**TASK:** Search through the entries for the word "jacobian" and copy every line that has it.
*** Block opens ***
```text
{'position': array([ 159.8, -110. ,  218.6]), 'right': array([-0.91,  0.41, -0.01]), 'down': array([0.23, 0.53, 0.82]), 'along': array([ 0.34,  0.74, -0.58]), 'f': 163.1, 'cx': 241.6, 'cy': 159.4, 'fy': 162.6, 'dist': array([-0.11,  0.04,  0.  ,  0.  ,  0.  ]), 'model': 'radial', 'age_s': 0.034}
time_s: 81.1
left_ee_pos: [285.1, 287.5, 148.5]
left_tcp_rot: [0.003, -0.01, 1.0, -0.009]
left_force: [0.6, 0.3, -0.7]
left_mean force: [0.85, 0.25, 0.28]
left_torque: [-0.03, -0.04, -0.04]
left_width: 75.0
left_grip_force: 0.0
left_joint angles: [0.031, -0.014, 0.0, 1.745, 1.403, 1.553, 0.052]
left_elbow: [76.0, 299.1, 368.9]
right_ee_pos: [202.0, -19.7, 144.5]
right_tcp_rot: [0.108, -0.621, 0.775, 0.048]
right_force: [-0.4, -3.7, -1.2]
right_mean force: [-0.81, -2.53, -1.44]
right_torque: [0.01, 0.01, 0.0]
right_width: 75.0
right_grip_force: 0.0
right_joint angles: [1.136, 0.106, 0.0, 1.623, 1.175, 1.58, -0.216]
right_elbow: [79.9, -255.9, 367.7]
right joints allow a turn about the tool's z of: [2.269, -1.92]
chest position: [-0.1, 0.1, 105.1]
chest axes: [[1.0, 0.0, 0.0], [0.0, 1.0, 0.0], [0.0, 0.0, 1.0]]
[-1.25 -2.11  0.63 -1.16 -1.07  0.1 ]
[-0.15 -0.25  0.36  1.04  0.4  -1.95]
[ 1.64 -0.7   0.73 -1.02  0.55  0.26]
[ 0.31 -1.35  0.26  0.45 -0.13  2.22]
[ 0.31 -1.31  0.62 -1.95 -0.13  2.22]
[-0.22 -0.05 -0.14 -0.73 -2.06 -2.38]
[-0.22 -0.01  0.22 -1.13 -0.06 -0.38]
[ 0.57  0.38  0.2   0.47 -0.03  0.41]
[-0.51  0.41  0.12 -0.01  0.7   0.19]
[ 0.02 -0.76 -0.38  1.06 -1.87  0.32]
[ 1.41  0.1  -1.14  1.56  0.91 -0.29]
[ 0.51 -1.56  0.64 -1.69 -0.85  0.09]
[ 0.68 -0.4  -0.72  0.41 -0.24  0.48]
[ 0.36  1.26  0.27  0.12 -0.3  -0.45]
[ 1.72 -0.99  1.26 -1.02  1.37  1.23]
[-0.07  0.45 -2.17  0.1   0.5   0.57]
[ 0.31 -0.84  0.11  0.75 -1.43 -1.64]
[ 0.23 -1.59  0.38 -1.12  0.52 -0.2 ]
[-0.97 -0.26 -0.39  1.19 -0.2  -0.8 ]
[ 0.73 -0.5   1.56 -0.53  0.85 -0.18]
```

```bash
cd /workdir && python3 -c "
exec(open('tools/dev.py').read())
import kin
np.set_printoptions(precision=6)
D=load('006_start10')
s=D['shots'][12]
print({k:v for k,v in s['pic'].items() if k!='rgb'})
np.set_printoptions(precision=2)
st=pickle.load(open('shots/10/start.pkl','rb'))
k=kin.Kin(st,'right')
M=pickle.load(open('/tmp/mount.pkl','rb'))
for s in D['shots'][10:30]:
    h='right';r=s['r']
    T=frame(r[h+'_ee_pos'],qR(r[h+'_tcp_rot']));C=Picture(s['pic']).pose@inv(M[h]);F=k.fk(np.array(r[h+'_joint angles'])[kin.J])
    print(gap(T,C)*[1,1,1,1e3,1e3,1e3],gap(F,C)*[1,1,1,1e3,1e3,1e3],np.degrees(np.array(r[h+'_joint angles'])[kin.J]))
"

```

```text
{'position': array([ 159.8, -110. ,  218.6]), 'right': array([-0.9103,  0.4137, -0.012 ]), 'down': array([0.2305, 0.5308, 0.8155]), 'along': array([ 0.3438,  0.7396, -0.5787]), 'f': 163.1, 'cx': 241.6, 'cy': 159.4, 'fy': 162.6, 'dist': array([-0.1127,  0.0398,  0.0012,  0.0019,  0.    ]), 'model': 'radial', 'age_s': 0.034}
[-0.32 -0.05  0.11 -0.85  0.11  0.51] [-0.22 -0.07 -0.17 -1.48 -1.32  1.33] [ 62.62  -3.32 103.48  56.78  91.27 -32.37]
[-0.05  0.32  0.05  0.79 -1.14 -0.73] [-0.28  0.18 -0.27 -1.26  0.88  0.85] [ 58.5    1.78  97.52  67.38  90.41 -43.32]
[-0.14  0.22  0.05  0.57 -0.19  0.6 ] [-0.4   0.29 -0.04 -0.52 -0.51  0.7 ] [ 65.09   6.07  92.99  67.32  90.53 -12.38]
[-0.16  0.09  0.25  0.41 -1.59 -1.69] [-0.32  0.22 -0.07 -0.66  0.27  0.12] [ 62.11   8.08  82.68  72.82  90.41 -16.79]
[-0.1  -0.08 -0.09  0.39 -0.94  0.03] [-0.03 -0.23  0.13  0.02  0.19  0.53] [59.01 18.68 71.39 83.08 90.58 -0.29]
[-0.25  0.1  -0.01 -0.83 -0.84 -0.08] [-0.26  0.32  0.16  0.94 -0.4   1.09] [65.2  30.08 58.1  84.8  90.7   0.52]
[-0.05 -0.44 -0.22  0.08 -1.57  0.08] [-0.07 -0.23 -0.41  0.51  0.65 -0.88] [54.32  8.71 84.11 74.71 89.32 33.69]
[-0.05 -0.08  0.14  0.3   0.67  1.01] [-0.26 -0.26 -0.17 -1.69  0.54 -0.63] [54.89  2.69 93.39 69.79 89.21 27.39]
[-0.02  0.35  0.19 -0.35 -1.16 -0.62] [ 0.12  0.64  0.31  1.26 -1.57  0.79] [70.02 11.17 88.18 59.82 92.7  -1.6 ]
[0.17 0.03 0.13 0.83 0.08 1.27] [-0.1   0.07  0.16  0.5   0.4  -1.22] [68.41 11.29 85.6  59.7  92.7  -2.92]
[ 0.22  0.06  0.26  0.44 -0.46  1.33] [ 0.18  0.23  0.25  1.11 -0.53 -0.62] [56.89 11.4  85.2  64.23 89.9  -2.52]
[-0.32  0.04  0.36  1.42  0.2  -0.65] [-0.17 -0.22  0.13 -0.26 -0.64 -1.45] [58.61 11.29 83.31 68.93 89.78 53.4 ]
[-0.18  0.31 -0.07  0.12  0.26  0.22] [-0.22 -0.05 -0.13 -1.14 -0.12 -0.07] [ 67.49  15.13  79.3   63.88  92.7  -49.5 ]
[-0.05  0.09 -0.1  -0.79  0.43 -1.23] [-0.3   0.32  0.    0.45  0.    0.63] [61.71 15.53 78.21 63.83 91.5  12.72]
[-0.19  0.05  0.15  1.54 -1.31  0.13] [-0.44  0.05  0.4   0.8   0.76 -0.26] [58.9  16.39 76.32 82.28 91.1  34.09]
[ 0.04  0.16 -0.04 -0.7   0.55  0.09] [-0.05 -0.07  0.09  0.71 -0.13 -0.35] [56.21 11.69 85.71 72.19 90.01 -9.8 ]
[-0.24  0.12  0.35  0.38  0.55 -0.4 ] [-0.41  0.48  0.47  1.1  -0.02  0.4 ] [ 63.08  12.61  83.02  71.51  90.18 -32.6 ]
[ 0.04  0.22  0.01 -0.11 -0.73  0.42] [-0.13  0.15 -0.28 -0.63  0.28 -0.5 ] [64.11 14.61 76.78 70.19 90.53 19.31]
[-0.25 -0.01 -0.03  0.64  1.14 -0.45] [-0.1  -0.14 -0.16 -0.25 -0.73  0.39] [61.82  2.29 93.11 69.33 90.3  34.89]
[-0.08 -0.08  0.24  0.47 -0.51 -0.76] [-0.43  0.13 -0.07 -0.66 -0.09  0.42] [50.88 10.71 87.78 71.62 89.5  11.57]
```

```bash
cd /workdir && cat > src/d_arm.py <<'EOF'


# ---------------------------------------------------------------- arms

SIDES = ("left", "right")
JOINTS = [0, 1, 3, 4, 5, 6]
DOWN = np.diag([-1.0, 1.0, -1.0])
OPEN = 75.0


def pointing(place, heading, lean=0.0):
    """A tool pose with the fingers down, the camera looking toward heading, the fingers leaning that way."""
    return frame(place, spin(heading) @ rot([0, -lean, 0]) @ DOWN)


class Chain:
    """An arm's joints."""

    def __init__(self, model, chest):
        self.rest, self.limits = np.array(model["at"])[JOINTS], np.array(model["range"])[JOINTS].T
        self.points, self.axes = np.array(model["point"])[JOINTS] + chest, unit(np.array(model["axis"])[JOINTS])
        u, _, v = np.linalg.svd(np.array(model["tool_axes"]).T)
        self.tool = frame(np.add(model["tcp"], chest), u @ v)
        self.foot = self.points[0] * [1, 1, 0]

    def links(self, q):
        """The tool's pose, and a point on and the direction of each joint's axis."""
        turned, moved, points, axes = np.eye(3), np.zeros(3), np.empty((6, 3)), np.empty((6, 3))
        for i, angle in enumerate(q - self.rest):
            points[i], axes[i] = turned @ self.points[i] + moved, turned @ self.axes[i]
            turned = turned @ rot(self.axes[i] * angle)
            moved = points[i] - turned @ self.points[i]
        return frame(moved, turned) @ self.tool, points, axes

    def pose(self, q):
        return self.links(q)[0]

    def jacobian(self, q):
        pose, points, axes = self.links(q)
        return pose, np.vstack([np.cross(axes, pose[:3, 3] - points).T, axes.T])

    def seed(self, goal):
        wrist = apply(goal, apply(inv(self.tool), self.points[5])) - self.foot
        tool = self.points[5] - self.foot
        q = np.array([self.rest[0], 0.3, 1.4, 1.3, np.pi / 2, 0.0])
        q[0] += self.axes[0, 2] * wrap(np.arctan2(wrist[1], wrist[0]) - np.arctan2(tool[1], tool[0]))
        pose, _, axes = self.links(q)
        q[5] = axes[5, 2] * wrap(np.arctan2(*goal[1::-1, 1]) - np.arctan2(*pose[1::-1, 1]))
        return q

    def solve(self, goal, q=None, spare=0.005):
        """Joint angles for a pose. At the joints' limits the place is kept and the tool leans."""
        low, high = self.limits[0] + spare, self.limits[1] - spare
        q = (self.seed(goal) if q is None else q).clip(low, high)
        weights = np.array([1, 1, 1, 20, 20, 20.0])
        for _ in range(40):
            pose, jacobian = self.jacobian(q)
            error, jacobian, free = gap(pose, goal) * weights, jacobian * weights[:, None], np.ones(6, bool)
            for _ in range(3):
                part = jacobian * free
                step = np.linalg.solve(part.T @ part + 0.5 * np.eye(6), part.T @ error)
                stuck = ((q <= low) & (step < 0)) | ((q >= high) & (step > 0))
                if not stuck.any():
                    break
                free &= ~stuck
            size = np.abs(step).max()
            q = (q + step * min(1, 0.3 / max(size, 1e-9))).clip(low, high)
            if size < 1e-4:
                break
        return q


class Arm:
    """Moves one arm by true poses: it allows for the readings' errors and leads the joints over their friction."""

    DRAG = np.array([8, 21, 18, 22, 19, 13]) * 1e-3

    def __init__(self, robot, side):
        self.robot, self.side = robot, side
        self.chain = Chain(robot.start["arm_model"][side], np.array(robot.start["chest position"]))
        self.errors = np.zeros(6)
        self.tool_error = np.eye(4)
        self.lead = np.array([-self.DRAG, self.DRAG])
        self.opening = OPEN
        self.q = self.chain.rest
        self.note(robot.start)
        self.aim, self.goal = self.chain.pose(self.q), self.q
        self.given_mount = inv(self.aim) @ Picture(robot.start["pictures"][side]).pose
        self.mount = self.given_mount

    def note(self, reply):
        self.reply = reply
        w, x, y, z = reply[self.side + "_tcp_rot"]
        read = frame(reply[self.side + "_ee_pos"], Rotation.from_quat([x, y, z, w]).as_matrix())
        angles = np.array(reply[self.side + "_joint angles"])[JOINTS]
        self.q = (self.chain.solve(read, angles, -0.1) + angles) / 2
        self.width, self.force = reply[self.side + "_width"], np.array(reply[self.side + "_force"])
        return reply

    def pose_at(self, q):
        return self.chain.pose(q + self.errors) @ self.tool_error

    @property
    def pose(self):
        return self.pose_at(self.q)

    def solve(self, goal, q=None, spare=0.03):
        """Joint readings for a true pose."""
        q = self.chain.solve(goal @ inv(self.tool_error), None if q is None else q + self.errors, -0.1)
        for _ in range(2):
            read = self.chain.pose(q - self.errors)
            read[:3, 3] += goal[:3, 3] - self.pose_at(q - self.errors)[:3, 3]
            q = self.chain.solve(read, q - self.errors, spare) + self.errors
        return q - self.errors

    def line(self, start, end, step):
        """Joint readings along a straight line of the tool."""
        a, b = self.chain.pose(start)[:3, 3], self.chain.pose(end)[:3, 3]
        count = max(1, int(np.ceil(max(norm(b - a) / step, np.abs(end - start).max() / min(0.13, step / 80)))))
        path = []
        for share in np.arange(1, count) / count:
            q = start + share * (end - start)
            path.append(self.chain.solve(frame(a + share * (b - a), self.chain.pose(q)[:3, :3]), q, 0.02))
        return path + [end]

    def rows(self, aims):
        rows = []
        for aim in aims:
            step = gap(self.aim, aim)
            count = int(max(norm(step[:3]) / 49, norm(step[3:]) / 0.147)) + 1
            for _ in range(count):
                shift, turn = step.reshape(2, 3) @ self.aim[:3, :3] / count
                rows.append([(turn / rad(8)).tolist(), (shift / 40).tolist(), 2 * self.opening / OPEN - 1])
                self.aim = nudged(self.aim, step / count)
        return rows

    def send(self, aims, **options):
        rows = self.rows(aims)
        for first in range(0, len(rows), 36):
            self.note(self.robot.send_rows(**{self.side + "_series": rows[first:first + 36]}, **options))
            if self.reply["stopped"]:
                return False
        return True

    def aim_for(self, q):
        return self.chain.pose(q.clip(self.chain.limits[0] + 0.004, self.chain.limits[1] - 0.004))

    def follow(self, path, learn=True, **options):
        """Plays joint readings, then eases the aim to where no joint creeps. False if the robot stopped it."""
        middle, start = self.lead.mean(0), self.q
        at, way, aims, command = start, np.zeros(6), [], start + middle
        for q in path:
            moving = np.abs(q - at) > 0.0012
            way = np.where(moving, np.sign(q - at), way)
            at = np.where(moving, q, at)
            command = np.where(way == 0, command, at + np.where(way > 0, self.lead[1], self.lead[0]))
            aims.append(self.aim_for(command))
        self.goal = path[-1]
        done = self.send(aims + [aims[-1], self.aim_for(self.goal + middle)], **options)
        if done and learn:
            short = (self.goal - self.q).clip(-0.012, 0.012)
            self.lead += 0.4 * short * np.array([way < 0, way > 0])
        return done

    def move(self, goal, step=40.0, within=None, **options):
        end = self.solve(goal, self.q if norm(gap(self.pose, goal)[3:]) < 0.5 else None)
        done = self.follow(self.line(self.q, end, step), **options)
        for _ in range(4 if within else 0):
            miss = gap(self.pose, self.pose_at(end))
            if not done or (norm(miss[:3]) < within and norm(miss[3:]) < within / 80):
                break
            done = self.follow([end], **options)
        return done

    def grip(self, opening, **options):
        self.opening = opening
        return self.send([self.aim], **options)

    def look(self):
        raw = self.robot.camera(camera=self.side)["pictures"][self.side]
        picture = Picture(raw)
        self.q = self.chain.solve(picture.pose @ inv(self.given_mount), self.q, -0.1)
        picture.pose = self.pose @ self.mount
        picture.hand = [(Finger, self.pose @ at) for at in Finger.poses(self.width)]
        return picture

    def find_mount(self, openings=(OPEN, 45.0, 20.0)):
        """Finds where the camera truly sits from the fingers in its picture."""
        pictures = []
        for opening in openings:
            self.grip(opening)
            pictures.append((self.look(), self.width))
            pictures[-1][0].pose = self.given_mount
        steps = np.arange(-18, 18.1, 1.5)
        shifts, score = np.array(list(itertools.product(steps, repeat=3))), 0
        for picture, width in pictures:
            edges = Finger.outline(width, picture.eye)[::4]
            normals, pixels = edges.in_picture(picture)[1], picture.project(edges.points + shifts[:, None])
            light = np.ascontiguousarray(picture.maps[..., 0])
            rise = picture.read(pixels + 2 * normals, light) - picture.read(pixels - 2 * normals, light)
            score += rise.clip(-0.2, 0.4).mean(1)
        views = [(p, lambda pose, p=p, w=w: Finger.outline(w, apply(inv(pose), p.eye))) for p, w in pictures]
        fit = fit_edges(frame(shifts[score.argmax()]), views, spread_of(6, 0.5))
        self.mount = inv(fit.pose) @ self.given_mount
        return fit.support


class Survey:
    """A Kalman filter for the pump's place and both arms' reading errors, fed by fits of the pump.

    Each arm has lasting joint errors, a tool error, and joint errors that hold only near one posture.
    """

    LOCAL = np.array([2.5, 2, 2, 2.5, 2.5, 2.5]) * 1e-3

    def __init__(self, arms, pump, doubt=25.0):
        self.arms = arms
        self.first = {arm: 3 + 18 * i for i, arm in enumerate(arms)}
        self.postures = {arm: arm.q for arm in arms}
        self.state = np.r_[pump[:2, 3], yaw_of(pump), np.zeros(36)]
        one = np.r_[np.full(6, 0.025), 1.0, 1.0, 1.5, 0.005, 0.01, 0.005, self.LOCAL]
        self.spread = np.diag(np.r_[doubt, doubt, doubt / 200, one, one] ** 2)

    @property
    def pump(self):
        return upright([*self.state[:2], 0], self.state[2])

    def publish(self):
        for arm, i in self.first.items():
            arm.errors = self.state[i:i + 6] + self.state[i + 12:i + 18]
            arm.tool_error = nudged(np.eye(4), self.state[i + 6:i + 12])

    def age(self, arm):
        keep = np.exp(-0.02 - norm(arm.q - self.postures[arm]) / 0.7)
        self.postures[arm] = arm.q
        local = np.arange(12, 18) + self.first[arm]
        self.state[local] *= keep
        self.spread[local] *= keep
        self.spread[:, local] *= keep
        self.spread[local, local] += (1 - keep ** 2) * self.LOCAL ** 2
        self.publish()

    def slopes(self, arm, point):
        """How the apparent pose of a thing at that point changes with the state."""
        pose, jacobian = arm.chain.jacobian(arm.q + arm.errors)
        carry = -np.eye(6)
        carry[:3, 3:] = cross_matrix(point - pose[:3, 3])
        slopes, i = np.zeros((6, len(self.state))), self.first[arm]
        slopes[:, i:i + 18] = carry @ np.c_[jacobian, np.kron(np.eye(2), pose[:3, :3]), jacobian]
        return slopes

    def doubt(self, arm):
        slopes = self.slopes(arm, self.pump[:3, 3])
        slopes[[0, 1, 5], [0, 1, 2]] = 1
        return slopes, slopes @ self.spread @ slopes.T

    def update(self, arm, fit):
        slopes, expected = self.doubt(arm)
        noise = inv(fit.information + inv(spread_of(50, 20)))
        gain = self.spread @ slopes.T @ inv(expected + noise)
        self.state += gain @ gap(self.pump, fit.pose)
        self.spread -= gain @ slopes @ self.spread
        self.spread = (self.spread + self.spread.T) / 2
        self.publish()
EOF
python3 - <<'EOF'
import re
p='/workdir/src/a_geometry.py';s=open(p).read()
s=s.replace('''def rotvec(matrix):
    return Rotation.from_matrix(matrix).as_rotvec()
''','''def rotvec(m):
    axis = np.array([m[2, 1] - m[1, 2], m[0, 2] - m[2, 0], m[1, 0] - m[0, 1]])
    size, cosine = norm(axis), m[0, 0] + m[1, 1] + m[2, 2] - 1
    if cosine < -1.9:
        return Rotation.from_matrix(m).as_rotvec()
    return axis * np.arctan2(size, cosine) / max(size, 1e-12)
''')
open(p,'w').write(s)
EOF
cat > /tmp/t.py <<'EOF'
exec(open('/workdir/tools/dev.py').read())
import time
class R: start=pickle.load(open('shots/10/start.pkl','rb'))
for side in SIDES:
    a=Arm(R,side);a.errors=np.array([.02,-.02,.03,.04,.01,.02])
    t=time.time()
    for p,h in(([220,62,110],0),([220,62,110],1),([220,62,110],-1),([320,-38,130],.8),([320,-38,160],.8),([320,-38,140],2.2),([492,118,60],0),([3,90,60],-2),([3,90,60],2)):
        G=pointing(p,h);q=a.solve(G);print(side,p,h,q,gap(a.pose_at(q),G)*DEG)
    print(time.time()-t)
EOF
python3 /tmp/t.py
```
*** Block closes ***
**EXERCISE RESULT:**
    def jacobian(self, q):
            pose, jacobian = self.jacobian(q)
            error, jacobian, free = gap(pose, goal) * weights, jacobian * weights[:, None], np.ones(6, bool)
                part = jacobian * free
        pose, jacobian = arm.chain.jacobian(arm.q + arm.errors)
        slopes[:, i:i + 18] = carry @ np.c_[jacobian, np.kron(np.eye(2), pose[:3, :3]), jacobian]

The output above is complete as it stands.